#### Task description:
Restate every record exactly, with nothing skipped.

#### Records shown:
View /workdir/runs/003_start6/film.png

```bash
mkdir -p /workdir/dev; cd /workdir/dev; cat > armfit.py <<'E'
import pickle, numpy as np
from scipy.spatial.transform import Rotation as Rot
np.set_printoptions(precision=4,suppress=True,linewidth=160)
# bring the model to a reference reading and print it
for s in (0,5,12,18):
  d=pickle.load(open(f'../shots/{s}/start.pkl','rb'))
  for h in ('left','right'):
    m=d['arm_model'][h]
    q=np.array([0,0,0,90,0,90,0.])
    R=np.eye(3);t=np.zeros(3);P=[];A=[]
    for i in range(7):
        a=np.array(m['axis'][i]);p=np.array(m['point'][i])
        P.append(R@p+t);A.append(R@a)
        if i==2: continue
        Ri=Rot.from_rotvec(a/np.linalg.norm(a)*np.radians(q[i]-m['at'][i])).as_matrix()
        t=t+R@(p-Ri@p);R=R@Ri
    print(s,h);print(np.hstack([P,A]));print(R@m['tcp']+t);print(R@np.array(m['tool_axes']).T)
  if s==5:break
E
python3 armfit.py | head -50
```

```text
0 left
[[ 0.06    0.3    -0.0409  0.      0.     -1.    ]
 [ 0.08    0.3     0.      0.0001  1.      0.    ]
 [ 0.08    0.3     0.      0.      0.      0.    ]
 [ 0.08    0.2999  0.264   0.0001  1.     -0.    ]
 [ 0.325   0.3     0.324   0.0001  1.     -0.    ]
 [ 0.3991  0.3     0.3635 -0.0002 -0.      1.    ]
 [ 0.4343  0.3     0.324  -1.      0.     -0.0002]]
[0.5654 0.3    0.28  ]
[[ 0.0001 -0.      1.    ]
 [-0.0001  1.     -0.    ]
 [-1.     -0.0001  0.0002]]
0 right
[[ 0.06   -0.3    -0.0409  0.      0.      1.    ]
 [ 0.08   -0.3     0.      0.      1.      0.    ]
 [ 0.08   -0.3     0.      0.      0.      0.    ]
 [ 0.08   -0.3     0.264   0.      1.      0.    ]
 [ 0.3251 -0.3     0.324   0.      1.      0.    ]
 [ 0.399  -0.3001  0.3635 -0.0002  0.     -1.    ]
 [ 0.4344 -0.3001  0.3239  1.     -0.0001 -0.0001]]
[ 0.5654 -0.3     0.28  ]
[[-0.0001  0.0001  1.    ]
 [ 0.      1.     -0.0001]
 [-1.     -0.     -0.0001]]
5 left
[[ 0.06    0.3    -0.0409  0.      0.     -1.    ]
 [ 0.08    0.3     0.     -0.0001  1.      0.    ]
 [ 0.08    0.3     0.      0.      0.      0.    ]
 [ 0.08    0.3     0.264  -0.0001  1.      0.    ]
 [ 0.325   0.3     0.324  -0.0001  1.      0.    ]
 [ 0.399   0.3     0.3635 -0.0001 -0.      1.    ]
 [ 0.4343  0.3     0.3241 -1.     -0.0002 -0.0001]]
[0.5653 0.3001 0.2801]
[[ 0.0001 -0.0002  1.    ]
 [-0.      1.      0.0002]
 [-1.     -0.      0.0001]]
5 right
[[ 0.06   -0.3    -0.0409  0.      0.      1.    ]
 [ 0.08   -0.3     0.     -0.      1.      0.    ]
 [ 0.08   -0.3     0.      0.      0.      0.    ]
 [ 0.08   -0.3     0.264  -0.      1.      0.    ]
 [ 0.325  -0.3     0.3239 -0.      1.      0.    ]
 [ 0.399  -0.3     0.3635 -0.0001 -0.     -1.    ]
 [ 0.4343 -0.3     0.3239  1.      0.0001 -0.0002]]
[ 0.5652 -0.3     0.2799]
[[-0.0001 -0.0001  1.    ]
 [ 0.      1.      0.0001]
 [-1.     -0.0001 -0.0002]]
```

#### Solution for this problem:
View /workdir/runs/003_start6/film.png

```bash
mkdir -p /workdir/dev; cd /workdir/dev; cat > armfit.py <<'E'
import pickle, numpy as np
from scipy.spatial.transform import Rotation as Rot
np.set_printoptions(precision=4,suppress=True,linewidth=160)
# bring the model to a reference reading and print it
for s in (0,5,12,18):
  d=pickle.load(open(f'../shots/{s}/start.pkl','rb'))
  for h in ('left','right'):
    m=d['arm_model'][h]
    q=np.array([0,0,0,90,0,90,0.])
    R=np.eye(3);t=np.zeros(3);P=[];A=[]
    for i in range(7):
        a=np.array(m['axis'][i]);p=np.array(m['point'][i])
        P.append(R@p+t);A.append(R@a)
        if i==2: continue
        Ri=Rot.from_rotvec(a/np.linalg.norm(a)*np.radians(q[i]-m['at'][i])).as_matrix()
        t=t+R@(p-Ri@p);R=R@Ri
    print(s,h);print(np.hstack([P,A]));print(R@m['tcp']+t);print(R@np.array(m['tool_axes']).T)
  if s==5:break
E
python3 armfit.py | head -50
```

```text
0 left
[[ 0.06    0.3    -0.0409  0.      0.     -1.    ]
 [ 0.08    0.3     0.      0.0001  1.      0.    ]
 [ 0.08    0.3     0.      0.      0.      0.    ]
 [ 0.08    0.2999  0.264   0.0001  1.     -0.    ]
 [ 0.325   0.3     0.324   0.0001  1.     -0.    ]
 [ 0.3991  0.3     0.3635 -0.0002 -0.      1.    ]
 [ 0.4343  0.3     0.324  -1.      0.     -0.0002]]
[0.5654 0.3    0.28  ]
[[ 0.0001 -0.      1.    ]
 [-0.0001  1.     -0.    ]
 [-1.     -0.0001  0.0002]]
0 right
[[ 0.06   -0.3    -0.0409  0.      0.      1.    ]
 [ 0.08   -0.3     0.      0.      1.      0.    ]
 [ 0.08   -0.3     0.      0.      0.      0.    ]
 [ 0.08   -0.3     0.264   0.      1.      0.    ]
 [ 0.3251 -0.3     0.324   0.      1.      0.    ]
 [ 0.399  -0.3001  0.3635 -0.0002  0.     -1.    ]
 [ 0.4344 -0.3001  0.3239  1.     -0.0001 -0.0001]]
[ 0.5654 -0.3     0.28  ]
[[-0.0001  0.0001  1.    ]
 [ 0.      1.     -0.0001]
 [-1.     -0.     -0.0001]]
5 left
[[ 0.06    0.3    -0.0409  0.      0.     -1.    ]
 [ 0.08    0.3     0.     -0.0001  1.      0.    ]
 [ 0.08    0.3     0.      0.      0.      0.    ]
 [ 0.08    0.3     0.264  -0.0001  1.      0.    ]
 [ 0.325   0.3     0.324  -0.0001  1.      0.    ]
 [ 0.399   0.3     0.3635 -0.0001 -0.      1.    ]
 [ 0.4343  0.3     0.3241 -1.     -0.0002 -0.0001]]
[0.5653 0.3001 0.2801]
[[ 0.0001 -0.0002  1.    ]
 [-0.      1.      0.0002]
 [-1.     -0.      0.0001]]
5 right
[[ 0.06   -0.3    -0.0409  0.      0.      1.    ]
 [ 0.08   -0.3     0.     -0.      1.      0.    ]
 [ 0.08   -0.3     0.      0.      0.      0.    ]
 [ 0.08   -0.3     0.264  -0.      1.      0.    ]
 [ 0.325  -0.3     0.3239 -0.      1.      0.    ]
 [ 0.399  -0.3     0.3635 -0.0001 -0.     -1.    ]
 [ 0.4343 -0.3     0.3239  1.      0.0001 -0.0002]]
[ 0.5652 -0.3     0.2799]
[[-0.0001 -0.0001  1.    ]
 [ 0.      1.      0.0001]
 [-1.     -0.0001 -0.0002]]
```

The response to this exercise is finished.